A trend in offshore software application development is moving to an offshore setting. The process appears to be opposed to agile development in several ways. For a start it goes against the notion of physical nearness, since through definition of other shore service providers are a long way away. Second, most offshore vendors favor the plan-driven approach wherein detailed designs or requirements are sent offshore to be done. The question in the process would be the absolute requirements that could be used to succeed in the offshore app development process.
The three absolute requirements include the following:
1. Use of continuous integration to avoid integration problems. Everyone has been happy with how well this works. The main benefit of this is that issue that plagues other groups when it comes to integration just does not happen to those using it. The continuous integration and test process flushes out a lot of issues very fast, thus they could be fixed before they become difficult to find. The process requires good connectivity, often, better connectivity than people are used to.
2. Each site should send ambassadors to other sites. One of the advantages of a business-oriented ambassador on the offshore team is it helps provide business context to the offshore vendor. An integral part of the job of the ambassador is to communicate gossip. On any given project, there is plenty of informal communication. While most of this is not important, some are and the trouble is that one could never tell which is which. Thus, part of the ambassador’s job is to community lots of tidbits which do not look important enough for more formal communication channels. These professionals are an integral part of trust building and gelling across the wire. As a result, it is important to send them out as early as possible in the task.

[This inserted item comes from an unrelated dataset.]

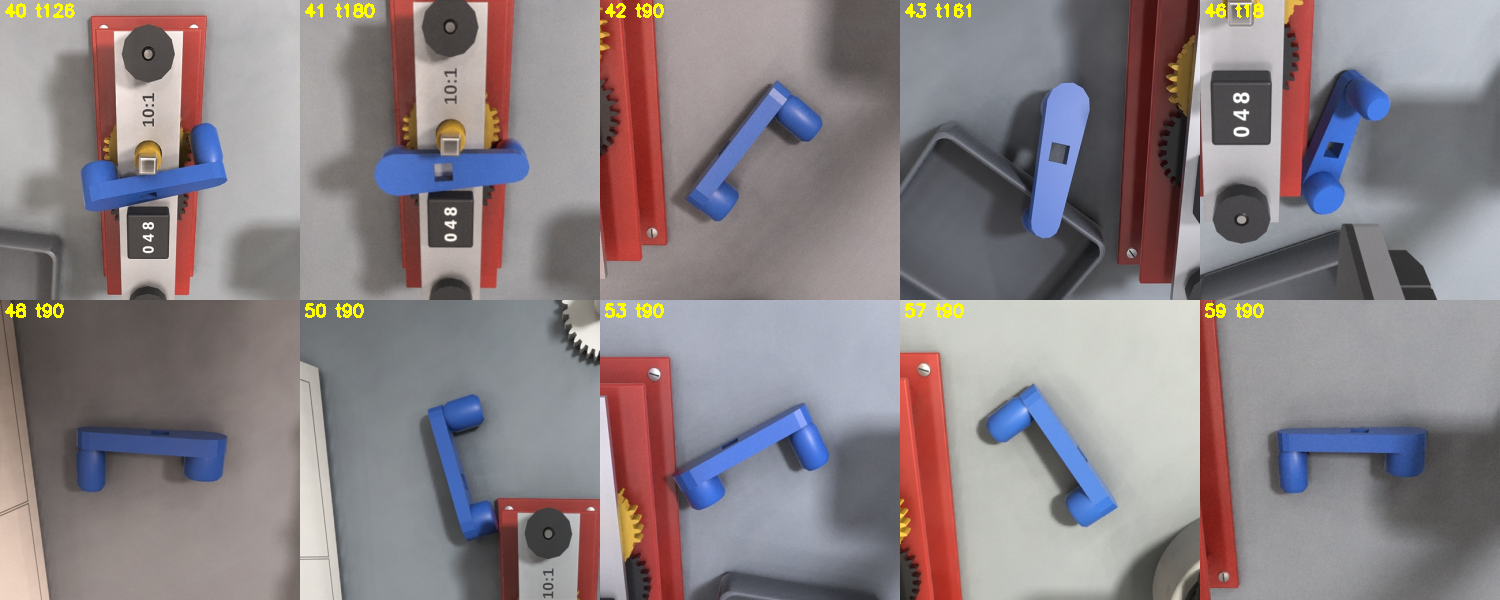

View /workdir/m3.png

Contact visits could build trust and the ambassadors are semi-permanent people who would spend several months in the other area or location. There are two kinds of contact visits, the seeding visits that occur early in the project and meant to establish relationships. The other one, the maintaining visits are what helps keep the relationship going.
3. Business interests should be aligned. There are a lot of companies that reward late projects and punish the early ones. This is of course not intentional. When projects were late, they would respond through the creation of special incentives, adding people to the task and boosting the project visibility. When a project does well, they would pull people off to fight other fires, take the best ones away from the project leader to work on other tasks, and then management would stop attending project review meetings. When working when an outsourcing vendor, if a firm does not figure out their model and how they get paid, it is the same a playing a poker blindfolded. A lot of organizations build a model based on rotating junior people via their company on standard projects. One of the most difficult problems in assessing professional job productivity is determining quality impact.
The three absolute requirements include the following:
1. Use of continuous integration to avoid integration problems. Everyone has been happy with how well this works. The main benefit of this is that issue that plagues other groups when it comes to integration just does not happen to those using it. The continuous integration and test process flushes out a lot of issues very fast, thus they could be fixed before they become difficult to find. The process requires good connectivity, often, better connectivity than people are used to.
2. Each site should send ambassadors to other sites. One of the advantages of a business-oriented ambassador on the offshore team is it helps provide business context to the offshore vendor. An integral part of the job of the ambassador is to communicate gossip. On any given project, there is plenty of informal communication. While most of this is not important, some are and the trouble is that one could never tell which is which. Thus, part of the ambassador’s job is to community lots of tidbits which do not look important enough for more formal communication channels. These professionals are an integral part of trust building and gelling across the wire. As a result, it is important to send them out as early as possible in the task.
Contact visits could build trust and the ambassadors are semi-permanent people who would spend several months in the other area or location. There are two kinds of contact visits, the seeding visits that occur early in the project and meant to establish relationships. The other one, the maintaining visits are what helps keep the relationship going.
3. Business interests should be aligned. There are a lot of companies that reward late projects and punish the early ones. This is of course not intentional. When projects were late, they would respond through the creation of special incentives, adding people to the task and boosting the project visibility. When a project does well, they would pull people off to fight other fires, take the best ones away from the project leader to work on other tasks, and then management would stop attending project review meetings. When working when an outsourcing vendor, if a firm does not figure out their model and how they get paid, it is the same a playing a poker blindfolded. A lot of organizations build a model based on rotating junior people via their company on standard projects. One of the most difficult problems in assessing professional job productivity is determining quality impact.